The automatic doors open immediately after I get out of the car and I want to run to catch them, the space between me and them long and awkward and wrong. A few men and a woman are holding large picket signs to the left. They’re graphic but also not displaying any sort of realistic imagery, just mutilated fully developed fetuses and murder written in bold red letters. I try to force myself to care about their message. Try to make myself see their point of view. As I approach, a woman in scrubs comes out to greet me, wrapping a long warm arm around my shoulders.
“Ignore them,” she grits out, her jaw furiously clenched as she grimaces at the small crowd.
Normally I’d laugh, try to deflate the situation but that feels wrong, too—everything feels wrong. I think of Evie, how badly she wanted us. Imagine how she must have whispered that hope into the dark like a spell that might finally take, baby names etched in her heart that never reached her lips and for a second, I do feel bad. Not about the decision I’m making but for all of the women who break themselves trying to be what the world wants and never quite fitting. Who ache for something that never takes. Sometimes I wonder if being a woman is just grief in a million directions, longing for something that never comes, mourning what you choose to lose. Evie prayed for a child for years while I walk into this building to let one go and somehow we both feel like we failed.
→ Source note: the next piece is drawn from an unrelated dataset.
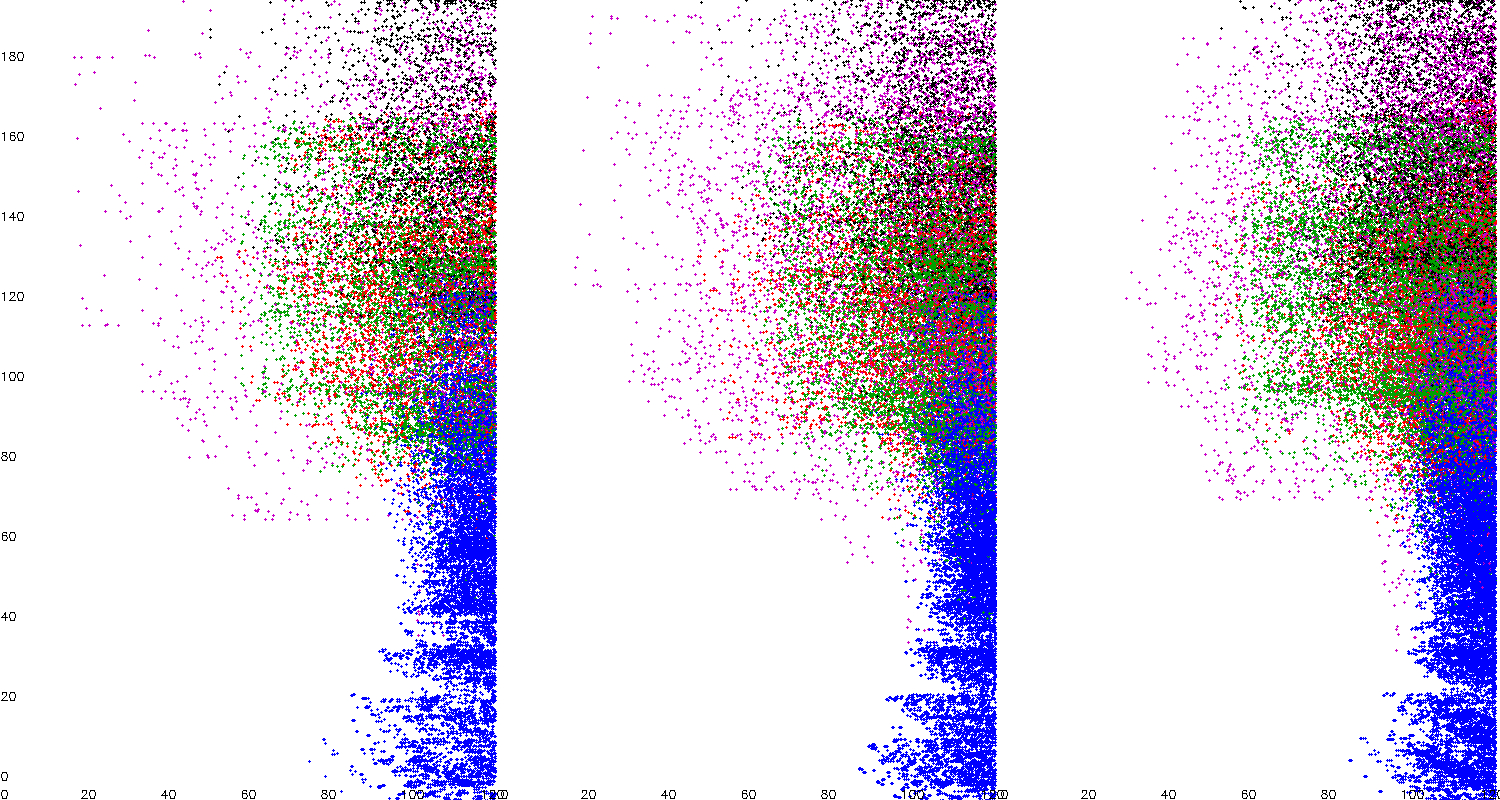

“What’s your name, sweetie?” The nurse asks, leading me to reception where she goes behind one of the gleaming computers, bathed in the blue light. I see the way her eyescrinkle at the edges, her lips slightly chapped. I wish I had the energy to make her life easier.
“Sloane.” She nods at my response typing something into her keyboard.
“Okay, honey. I got you all checked in and you’ll be called back in just a bit to run some tests before the procedure. Do you have someone who can drive you home today?” Her eyes meet mine and she must read something because she continues. “You’ll need to have someone driving you due to the sedation. It’s very mild, but still—you’ll be groggy.”
I roll my lips together.
“Yeah, sorry. I have someone coming, they're just a little late.”
She gives me a tight lipped smile that registers something I don’t before nodding to the chairs behind me. I take a seat, the blue plastic cold and hard as I flip through an STD pamphlet, carefully reading about each disease like I’m here for a quiz and not an abortion.
“Sloane Fielder,” a kind voice comes through the door to my left, and I grab my bag, following a young brunette woman in light purple scrubs to one of the many patient rooms. She shuts the door, staring down at my chart. “How many pregnancies have you had?”
“One,” I say, forcing myself to meet her eyes as I settle on the crinkly paper. They’re brown, just brown and heavy. I wonder the toll it takes on her, having to deal with women at peak emotional exhaustion.